National Post

Space firm Maxar sees its shares crater

- victor Ferreira

Shares of space systems conglomera­te Maxar Technologi­es Ltd. fell back to Earth Wednesday, losing nearly 45 per cent of their value after the company reported an earnings and guidance that disappoint­ed investors.

Analysts had been predicting that Maxar — the name adopted by B.C.-based MacDonald, Dettwiler and Associates after its takeover of U.S.-based DigitalGlo­be in 2017 — would post a profit this quarter, but the company instead reported a $432-million net loss, $383.6 million of which was attributed to impairment losses and inventory obsolescen­ce. Without the impairment — usually a one-time item — Maxar still lost more than $49 million.

While its geostation­ary satellite manufactur­ing business has been lauded as an industry leader, Maxar’s orders have fallen every year for the past three years.

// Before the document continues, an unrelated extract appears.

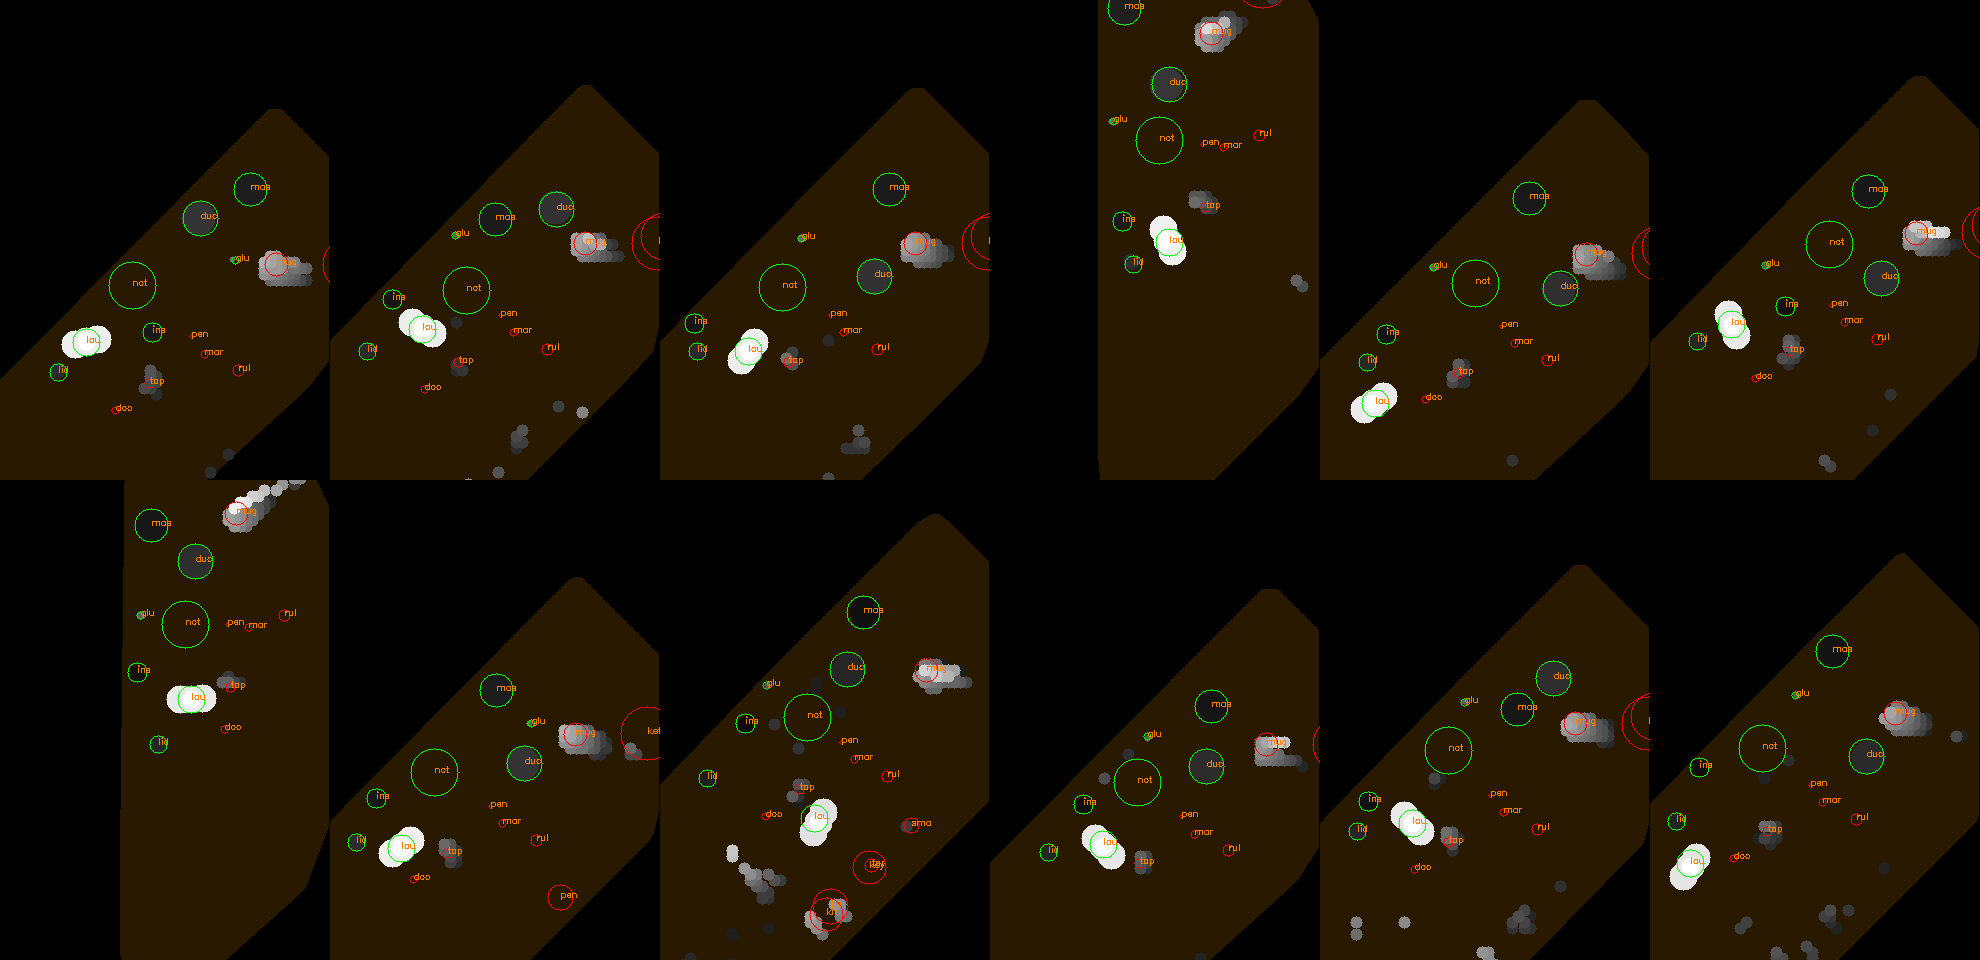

GEO Comsat orders declined to eight in 2017 from 15 in 2016. At one point, the firm was averaging 20 or more a year.

“The space systems, GEO Comsat business has been a significan­t drag,” acknowledg­ed Biggs Porter, Maxar’s chief financial officer, in a conference call.

BMO Capital Markets analyst Thanos Moschopoul­os said in a note that the GEO business is struggling because of multiple factors from supplier performanc­e issues and lower overhead absorption. In a pinch for cash, Biggs said Maxar can bring in additional funds by selling its struggling satellite business.

Maxar CEO Howard Lance also put much of the blame for the poor showing on the GEO market’s decline. The rest of the company, particular­ly its imagery section, continues to see “solid revenue growth,” Lance said.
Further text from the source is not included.